The Court also must evaluate the complexity of the State Court litigation, including the expense, inconvenience and delay that the parties would face if the case were to proceed to trial. See Fishell, 1995 WL 66622 at *3. There is no dispute regarding the complexity of the evidentiary and legal issues currently pending before the State Court and those that would face the court and a jury if a trial were held. According to the Trustee, the litigation involves “complex, scientific evidence ... both on gas measurement and also on the economic damages.” Hearing Tr. I 75:2-4. From his perspective, the complexity of the subject matter would pose substantial risks:

[T]he issues concerning gas measurement are beyond the understanding of the ordinary juror. Each side was planning to and will have to present expert opinion testimony. There’s a high probability that most of the proceedings in the [State Court] will consist of swearing contests between the expert witnesses and attempts to discredit each other’s science, if you will.

Id. at 75:7-13. And the dispute over the damages is very complicated “because of the nature of the damages claimed by Nicole, particularly the fact that a substantial portion of those damages are lost profits from prospective future business.” Id. at 75:16-19. See also Hearing Tr. II 367:21-25 (As Donchess opined, “it’s too specula*255tive ... it’s a complex trial, [it] could be a long trial and there’s going to be ... many issues to appeal the case on in both directions.”).

Inherent in the complexities of the State Court case are expense and delay. See Fishell, 1995 WL 66622 at *4 (“The fact-intensive nature of the dispute also means that any litigation would be time-consuming and expensive.”). If the proposed settlement is not approved, the Trustee anticipates that the State Court may set a trial date to begin within 60 to 90 days. He estimates that the trial would take approximately two weeks. The appellate process, in his estimation, could take somewhere between two and three years. Hearing Tr. I 74:1-8. In the Trustee’s opinion, “the longer the matter continues the greater the loss of evidence, memories fade, etc. It makes the litigation more difficult.” Id. at 74:17-19. See also Hearing Tr. II 436:9-13 (Wright testified that he expects a two to three-week trial and stated that when the case was originally remanded, “it was approximately six months to about a year before we were able to get a trial date.”).

Undoubtedly, the State Court case is highly complex and would present many factual and technical issues for a jury to consider. The parties would incur significant expense in moving forward with a trial and inevitable appeals, and clearly a distribution to unsecured creditors would be further delayed. For these reasons, the Court finds that the complex nature of the litigation, as well as the expense and delay involved, also weigh heavily in favor of approving the settlement. See Bard, 49 Fed.Appx. at 532 (“[T]he court’s reeognition of the expense, inconvenience, and delay inherent in any trial of the employment dispute ... supports the ultimate conclusion of the bankruptcy judge to grant the motion to accept the compromise.”); Carson, 82 B.R. at 854 (The third prong of the Rule 9019 settlement test weighed heavily in favor of compromise because, “the estate [would] be required to bear the burden of an expensive, protracted and complex legal proceeding.... Given the problematic nature of a possible recovery, it would certainly be unwise to ‘roll the dice’ at trial in the hope of gaining a higher recovery....”).

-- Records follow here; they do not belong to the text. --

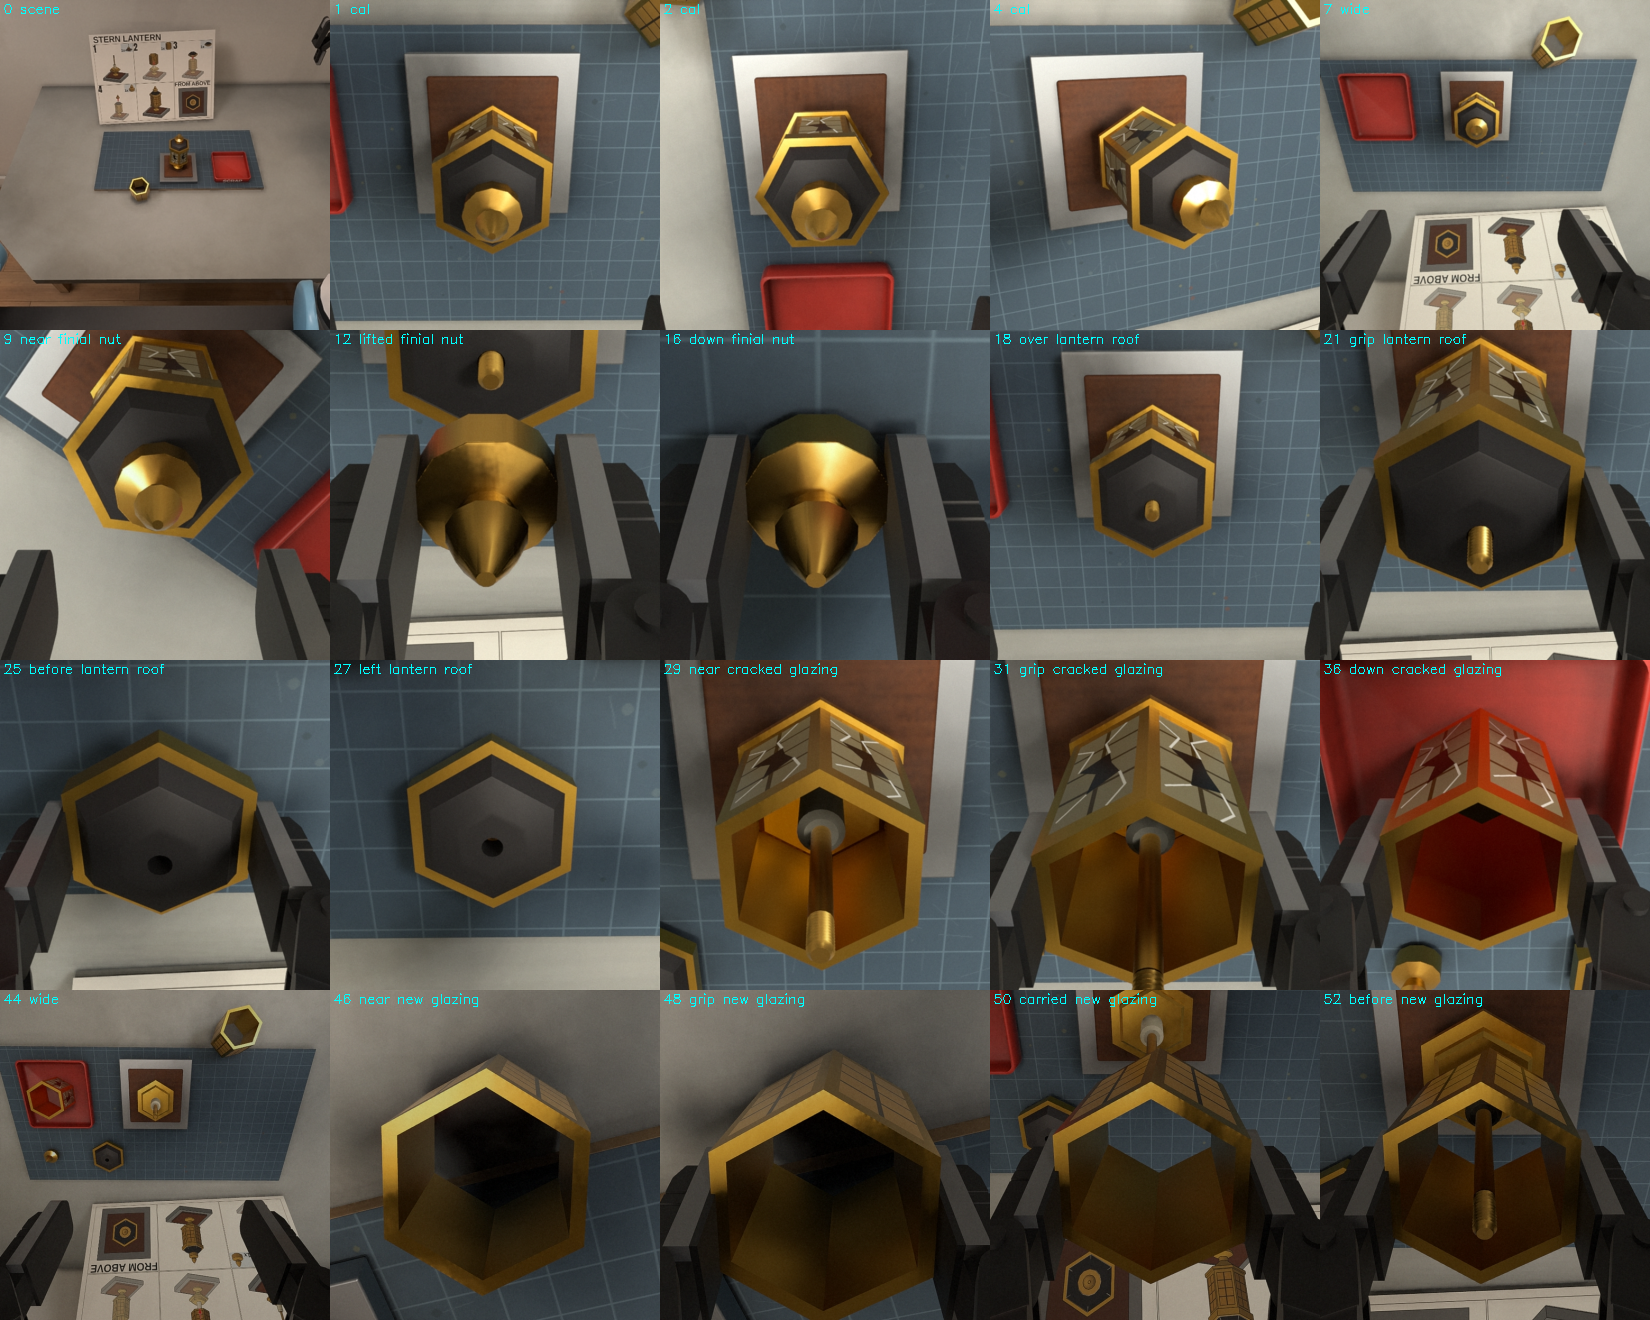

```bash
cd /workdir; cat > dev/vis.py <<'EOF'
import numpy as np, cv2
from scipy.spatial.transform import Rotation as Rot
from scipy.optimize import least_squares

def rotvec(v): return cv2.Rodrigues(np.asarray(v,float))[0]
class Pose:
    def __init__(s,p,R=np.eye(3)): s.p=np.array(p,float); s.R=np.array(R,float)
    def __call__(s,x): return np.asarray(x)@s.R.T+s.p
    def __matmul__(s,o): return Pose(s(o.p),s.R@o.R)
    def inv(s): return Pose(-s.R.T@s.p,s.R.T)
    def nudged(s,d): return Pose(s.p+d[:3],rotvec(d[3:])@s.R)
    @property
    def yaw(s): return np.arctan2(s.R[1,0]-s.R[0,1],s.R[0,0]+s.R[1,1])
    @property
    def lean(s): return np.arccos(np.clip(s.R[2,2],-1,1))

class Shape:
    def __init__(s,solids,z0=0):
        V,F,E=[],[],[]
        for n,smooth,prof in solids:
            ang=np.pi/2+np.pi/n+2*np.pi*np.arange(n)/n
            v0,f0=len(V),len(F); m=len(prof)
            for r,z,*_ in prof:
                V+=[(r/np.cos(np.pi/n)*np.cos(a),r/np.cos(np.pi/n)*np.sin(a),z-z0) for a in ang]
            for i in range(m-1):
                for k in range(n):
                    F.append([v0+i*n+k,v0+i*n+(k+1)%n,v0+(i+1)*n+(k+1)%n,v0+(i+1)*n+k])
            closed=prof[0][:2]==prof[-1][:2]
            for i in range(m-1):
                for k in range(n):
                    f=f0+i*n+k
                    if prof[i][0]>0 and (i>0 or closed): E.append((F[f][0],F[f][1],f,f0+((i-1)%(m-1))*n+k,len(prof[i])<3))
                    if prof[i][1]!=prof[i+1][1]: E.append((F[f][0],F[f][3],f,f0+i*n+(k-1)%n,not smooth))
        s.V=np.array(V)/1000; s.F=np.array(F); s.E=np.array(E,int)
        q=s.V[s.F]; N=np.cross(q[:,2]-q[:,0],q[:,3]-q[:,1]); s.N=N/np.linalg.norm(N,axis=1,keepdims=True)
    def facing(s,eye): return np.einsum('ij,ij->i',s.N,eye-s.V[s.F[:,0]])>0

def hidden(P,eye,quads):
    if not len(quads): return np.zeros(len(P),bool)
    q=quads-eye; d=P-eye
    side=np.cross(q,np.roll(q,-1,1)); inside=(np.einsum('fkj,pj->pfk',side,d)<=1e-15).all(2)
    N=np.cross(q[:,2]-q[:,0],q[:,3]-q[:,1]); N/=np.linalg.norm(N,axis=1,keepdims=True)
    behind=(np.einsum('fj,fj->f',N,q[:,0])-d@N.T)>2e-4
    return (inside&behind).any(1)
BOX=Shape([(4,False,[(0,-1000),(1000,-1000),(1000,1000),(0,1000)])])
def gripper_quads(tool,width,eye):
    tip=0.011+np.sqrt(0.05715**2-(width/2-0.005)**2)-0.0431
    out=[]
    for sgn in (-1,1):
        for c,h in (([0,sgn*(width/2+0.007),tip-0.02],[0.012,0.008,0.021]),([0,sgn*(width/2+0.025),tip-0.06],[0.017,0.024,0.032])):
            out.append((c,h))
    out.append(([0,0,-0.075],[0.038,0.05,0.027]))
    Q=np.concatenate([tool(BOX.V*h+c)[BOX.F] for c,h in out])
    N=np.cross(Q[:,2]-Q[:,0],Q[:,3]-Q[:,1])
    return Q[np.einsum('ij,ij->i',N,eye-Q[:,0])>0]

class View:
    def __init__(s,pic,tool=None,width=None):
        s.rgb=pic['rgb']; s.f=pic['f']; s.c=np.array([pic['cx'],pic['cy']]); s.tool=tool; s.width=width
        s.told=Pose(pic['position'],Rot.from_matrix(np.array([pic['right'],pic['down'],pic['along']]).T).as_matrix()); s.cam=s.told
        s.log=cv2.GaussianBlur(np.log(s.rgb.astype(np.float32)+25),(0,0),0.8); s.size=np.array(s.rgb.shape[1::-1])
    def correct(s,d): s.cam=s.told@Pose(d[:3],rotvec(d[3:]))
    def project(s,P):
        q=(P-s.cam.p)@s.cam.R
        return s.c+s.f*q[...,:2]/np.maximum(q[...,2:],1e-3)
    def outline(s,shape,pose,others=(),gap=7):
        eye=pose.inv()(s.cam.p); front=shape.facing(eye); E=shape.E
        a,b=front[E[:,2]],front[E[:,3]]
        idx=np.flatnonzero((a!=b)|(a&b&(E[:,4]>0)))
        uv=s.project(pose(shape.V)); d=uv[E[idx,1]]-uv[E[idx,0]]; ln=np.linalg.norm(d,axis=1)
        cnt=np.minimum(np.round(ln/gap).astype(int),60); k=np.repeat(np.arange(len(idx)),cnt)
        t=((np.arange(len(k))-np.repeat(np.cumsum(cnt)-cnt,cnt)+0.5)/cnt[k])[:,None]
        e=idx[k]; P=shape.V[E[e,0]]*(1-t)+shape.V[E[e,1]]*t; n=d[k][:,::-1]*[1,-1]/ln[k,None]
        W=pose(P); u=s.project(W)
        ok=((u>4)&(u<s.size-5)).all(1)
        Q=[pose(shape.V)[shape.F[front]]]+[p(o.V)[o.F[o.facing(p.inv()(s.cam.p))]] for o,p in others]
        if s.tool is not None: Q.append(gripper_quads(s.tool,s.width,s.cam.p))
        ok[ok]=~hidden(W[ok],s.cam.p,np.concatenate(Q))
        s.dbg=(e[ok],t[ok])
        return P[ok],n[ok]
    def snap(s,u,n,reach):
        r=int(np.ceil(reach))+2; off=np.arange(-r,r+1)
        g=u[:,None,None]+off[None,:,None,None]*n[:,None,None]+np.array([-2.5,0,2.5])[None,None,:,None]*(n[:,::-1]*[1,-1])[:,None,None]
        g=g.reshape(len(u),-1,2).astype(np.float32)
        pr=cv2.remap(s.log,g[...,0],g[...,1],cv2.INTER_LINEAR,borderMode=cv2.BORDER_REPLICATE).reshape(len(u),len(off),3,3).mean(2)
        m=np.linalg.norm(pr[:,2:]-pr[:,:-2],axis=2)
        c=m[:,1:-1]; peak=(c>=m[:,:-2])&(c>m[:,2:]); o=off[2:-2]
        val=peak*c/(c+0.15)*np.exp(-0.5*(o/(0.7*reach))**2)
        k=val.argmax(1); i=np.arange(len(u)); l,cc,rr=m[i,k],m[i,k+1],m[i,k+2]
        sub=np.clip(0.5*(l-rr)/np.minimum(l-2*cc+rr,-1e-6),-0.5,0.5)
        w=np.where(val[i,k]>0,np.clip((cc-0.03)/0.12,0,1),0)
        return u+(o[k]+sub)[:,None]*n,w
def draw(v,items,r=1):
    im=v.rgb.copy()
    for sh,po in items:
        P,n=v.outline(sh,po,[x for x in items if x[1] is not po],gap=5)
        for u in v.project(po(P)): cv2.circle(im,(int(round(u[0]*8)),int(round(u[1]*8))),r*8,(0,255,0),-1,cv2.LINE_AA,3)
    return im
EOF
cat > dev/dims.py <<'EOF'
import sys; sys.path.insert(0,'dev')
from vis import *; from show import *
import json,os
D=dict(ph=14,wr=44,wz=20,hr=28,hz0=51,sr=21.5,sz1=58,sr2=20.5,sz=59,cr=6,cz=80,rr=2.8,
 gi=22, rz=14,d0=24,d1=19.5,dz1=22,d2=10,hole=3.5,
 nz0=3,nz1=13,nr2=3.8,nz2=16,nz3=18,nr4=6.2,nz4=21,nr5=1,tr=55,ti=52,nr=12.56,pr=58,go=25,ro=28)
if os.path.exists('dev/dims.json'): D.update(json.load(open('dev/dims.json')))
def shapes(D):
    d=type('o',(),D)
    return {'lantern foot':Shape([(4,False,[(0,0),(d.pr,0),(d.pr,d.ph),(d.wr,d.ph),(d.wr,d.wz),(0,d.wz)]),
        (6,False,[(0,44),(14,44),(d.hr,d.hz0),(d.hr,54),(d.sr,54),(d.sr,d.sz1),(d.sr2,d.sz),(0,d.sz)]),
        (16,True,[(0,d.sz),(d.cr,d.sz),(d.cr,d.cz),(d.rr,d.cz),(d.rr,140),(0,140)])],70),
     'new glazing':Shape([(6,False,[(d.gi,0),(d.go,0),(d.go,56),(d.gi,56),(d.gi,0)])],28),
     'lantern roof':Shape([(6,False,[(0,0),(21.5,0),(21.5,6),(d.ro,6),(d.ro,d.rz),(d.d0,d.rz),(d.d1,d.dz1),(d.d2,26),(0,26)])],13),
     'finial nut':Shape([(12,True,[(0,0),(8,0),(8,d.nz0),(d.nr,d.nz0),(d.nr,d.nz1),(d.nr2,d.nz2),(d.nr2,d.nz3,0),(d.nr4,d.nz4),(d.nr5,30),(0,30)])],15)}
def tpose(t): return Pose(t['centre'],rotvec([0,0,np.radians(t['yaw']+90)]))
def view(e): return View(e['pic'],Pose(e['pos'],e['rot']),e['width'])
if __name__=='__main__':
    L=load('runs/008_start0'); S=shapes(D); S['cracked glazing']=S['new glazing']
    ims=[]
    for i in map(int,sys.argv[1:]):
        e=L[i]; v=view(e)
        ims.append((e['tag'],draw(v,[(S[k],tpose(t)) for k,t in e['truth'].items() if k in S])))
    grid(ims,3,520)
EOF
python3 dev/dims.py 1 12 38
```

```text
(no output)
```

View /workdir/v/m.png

4. Interests of Creditors and Deference to Their Views

The final factor the Court must consider in evaluating the proposed compromise under Rule 9019 is whether the settlement meets the paramount interests of creditors and whether the Trustee gave proper deference to their views. The Trustee worked with an active and experienced Committee.41 The Trustee pointed out that many of the Committee members “were senior credit managers with significant bankruptcy experience or they were attorneys.” Hearing Tr. I 79:3-5. He also noted this case is somewhat unusual because while there are a relatively small number of creditors, the claims held by these creditors are sizeable. Many Committee members’ claims had been reduced to judgment as of the Petition Date. Id. at 78:8-22.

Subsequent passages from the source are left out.